Morning Jolt - Obamacare Had a Bad Day


NRO Newsletters . . .
Morning Jolt
. . . with Jim Geraghty

March 28, 2012
In This Issue . . .
1. Obamacare Had a Bad Day, Court's Taking One Down, You Sing a Sad Song Just to Turn It Around
2. Obama: Pay No Attention to My Comments to Medvedev, Comrade
3. Maddening Men
4. Addendum
Here's your Wednesday Morning Jolt!

Enjoy.

Jim
1. Obamacare Had a Bad Day, Court's Taking One Down, You Sing a Sad Song Just to Turn It Around

Behold the glory of low expectations. Most Obamacare opponents thought that they had a pretty strong argument before the Supreme Court and that they might nudge likely swing vote Justice Anthony Kennedy in their direction a bit at Tuesday's oral arguments.

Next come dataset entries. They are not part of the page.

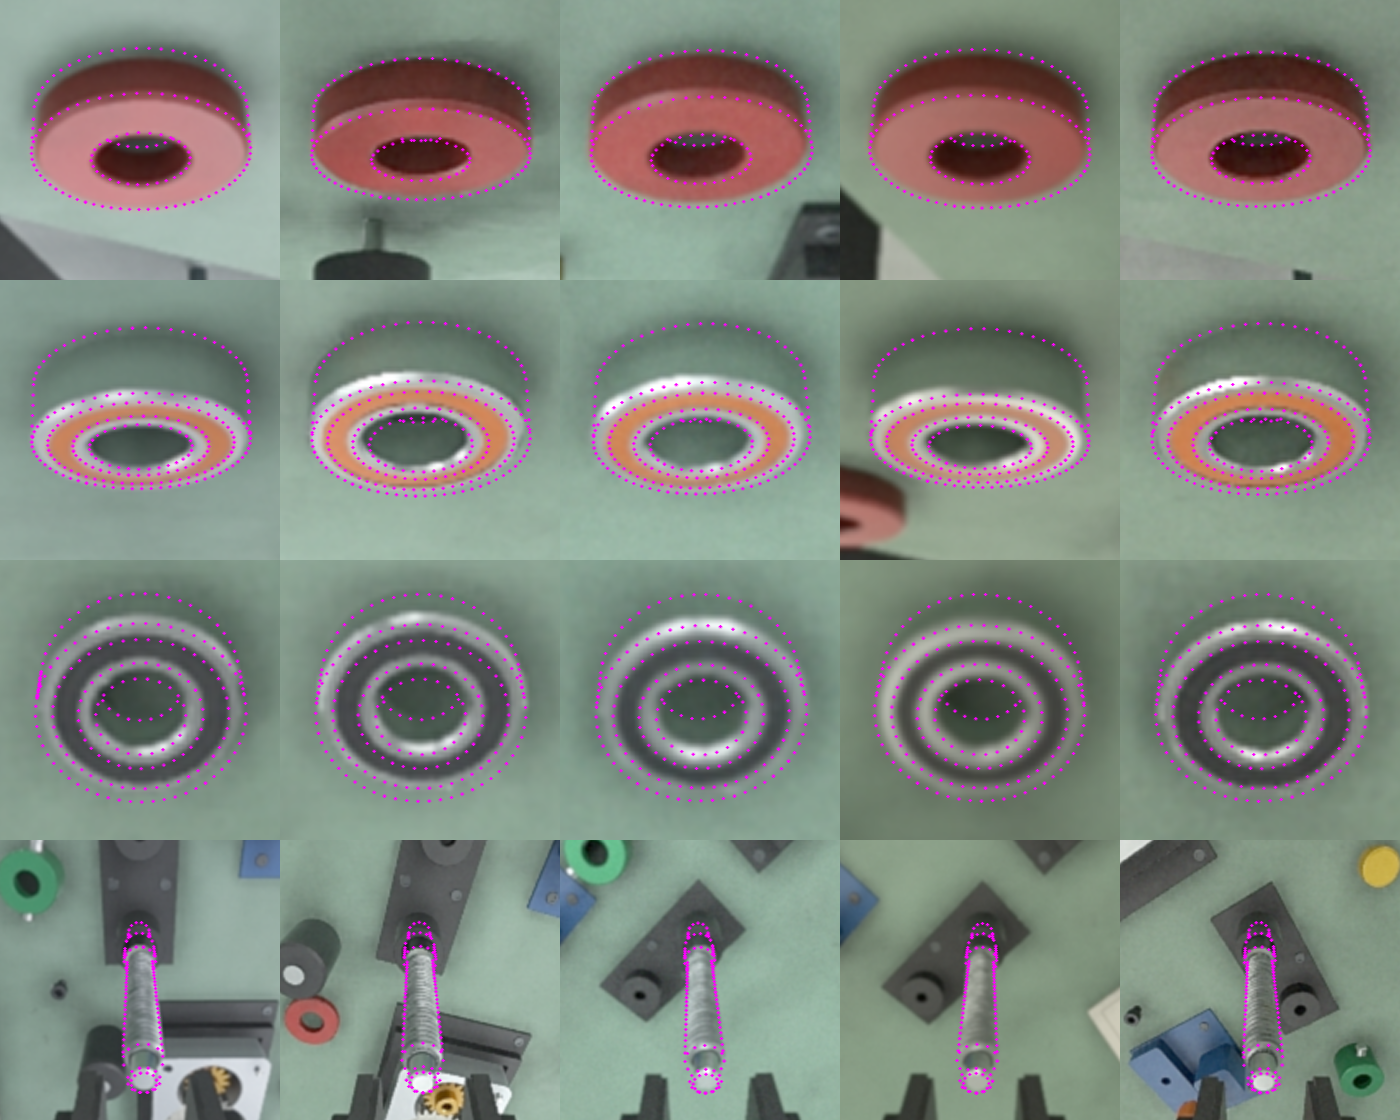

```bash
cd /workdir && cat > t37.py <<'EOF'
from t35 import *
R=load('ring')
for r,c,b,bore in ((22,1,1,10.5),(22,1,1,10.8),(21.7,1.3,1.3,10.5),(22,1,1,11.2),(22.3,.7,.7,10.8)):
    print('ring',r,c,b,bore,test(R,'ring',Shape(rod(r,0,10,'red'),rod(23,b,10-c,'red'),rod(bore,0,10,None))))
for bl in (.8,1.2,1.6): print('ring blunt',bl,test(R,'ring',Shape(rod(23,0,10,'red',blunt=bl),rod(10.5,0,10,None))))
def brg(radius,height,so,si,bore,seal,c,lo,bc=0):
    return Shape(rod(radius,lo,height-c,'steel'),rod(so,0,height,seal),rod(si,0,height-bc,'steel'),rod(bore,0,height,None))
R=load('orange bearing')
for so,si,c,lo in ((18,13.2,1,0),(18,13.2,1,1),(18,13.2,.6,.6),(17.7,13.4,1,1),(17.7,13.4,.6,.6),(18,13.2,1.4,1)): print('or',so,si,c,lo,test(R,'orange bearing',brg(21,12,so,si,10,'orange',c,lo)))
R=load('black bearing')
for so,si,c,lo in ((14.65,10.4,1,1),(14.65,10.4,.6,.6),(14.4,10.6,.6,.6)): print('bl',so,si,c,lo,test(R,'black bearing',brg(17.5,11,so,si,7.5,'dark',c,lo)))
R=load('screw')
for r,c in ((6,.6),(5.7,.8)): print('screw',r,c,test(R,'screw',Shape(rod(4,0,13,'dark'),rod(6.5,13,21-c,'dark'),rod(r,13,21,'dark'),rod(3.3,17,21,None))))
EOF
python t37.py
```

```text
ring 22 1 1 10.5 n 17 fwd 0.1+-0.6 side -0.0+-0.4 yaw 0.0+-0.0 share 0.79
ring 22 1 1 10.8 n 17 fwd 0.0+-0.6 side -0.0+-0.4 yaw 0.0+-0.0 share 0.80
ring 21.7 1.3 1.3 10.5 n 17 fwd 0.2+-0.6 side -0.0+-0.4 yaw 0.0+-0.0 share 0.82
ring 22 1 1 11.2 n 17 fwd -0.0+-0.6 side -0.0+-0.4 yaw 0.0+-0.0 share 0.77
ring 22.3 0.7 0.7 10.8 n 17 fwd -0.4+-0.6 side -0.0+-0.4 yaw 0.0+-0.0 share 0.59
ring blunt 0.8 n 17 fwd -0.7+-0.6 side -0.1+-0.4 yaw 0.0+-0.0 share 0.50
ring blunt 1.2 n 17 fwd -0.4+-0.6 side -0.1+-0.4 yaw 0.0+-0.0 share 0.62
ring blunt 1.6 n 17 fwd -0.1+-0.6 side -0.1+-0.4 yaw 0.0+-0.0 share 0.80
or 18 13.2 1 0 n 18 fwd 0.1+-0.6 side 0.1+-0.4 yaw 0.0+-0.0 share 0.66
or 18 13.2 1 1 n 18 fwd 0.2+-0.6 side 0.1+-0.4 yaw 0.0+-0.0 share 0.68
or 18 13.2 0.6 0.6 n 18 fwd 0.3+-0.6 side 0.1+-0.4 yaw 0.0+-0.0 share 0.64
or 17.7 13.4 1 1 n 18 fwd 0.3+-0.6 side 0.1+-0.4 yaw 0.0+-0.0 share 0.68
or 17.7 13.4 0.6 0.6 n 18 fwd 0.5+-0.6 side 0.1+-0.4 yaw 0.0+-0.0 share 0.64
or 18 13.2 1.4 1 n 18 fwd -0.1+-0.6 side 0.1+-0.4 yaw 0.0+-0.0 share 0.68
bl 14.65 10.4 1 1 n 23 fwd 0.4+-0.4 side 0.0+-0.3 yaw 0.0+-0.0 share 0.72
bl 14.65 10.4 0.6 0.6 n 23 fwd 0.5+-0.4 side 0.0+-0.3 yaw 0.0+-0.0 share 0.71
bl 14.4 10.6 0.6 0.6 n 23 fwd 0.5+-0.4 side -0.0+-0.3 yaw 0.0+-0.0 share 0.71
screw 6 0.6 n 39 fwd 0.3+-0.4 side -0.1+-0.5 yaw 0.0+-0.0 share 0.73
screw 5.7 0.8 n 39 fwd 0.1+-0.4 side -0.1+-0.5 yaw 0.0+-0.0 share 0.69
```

By the end of the day, however, the perception was that at the very least, the individual mandate was starting to see the Supreme Court as, well, a death panel, I suppose you could say.

One of the first signals of Tuesday's courtroom proceedings came from Tom Goldstein at SCOTUSBlog, just before noon:

 

Based on the questions posed to Paul Clement, the lead attorney for the state challengers to the individual mandate, it appears that the mandate is in trouble. It is not clear whether it will be struck down, but the questions that the conservative Justices posed to Clement were not nearly as pressing as the ones they asked to Solicitor General Verrilli. On top of that, Clement delivered a superb presentation in response to the more liberal Justices' questions. Perhaps the most interesting point to emerge so far is that Justice Kennedy's questions suggest that he believes that the mandate has profound implications for individual liberty: he asked multiple times whether the mandate fundamentally changes the relationship between the government and individuals, so that it must surpass a special burden. At this point, the best hope for a fifth or sixth vote may be from the Chief Justice or Justice Alito, who asked hard questions to the government, but did not appear to be dismissive of the statute's constitutionality.

 

Then CNN legal analyst Jeffrey Toobin went on the air and dropped a rhetorical bomb:

 

CNN's legal correspondent Jeffrey Toobin reports that the court's conservative wing appeared skeptical of the Obama administration's arguments in favor of the individual mandate provision of the Affordable Care Act. 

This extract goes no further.